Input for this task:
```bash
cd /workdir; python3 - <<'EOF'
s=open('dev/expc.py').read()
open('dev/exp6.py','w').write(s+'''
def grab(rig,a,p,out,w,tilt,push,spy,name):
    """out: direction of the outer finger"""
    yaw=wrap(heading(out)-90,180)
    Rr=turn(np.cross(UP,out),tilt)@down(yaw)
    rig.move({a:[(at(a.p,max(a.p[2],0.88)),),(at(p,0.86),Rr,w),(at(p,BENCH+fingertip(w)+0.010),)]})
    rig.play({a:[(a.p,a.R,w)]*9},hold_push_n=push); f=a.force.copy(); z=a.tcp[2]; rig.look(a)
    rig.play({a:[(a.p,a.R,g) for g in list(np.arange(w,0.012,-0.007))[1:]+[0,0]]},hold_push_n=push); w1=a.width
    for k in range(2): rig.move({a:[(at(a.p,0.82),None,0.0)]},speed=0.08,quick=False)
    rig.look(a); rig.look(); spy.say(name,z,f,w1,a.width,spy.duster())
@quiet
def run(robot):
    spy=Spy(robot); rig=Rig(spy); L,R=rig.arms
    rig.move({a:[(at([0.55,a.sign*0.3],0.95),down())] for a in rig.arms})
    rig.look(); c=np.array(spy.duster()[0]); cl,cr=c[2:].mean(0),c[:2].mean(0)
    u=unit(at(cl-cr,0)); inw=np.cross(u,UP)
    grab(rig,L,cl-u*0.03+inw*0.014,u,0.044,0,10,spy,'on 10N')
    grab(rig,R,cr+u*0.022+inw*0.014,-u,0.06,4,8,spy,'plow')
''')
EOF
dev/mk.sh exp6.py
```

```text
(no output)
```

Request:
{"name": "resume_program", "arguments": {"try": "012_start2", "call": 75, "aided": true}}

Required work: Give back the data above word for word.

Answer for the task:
```bash
cd /workdir; python3 - <<'EOF'
s=open('dev/expc.py').read()
open('dev/exp6.py','w').write(s+'''
def grab(rig,a,p,out,w,tilt,push,spy,name):
    """out: direction of the outer finger"""
    yaw=wrap(heading(out)-90,180)
    Rr=turn(np.cross(UP,out),tilt)@down(yaw)
    rig.move({a:[(at(a.p,max(a.p[2],0.88)),),(at(p,0.86),Rr,w),(at(p,BENCH+fingertip(w)+0.010),)]})
    rig.play({a:[(a.p,a.R,w)]*9},hold_push_n=push); f=a.force.copy(); z=a.tcp[2]; rig.look(a)
    rig.play({a:[(a.p,a.R,g) for g in list(np.arange(w,0.012,-0.007))[1:]+[0,0]]},hold_push_n=push); w1=a.width
    for k in range(2): rig.move({a:[(at(a.p,0.82),None,0.0)]},speed=0.08,quick=False)
    rig.look(a); rig.look(); spy.say(name,z,f,w1,a.width,spy.duster())
@quiet
def run(robot):
    spy=Spy(robot); rig=Rig(spy); L,R=rig.arms
    rig.move({a:[(at([0.55,a.sign*0.3],0.95),down())] for a in rig.arms})
    rig.look(); c=np.array(spy.duster()[0]); cl,cr=c[2:].mean(0),c[:2].mean(0)
    u=unit(at(cl-cr,0)); inw=np.cross(u,UP)
    grab(rig,L,cl-u*0.03+inw*0.014,u,0.044,0,10,spy,'on 10N')
    grab(rig,R,cr+u*0.022+inw*0.014,-u,0.06,4,8,spy,'plow')
''')
EOF
dev/mk.sh exp6.py
```

```text
(no output)
```

Request:
{"name": "resume_program", "arguments": {"try": "012_start2", "call": 75, "aided": true}}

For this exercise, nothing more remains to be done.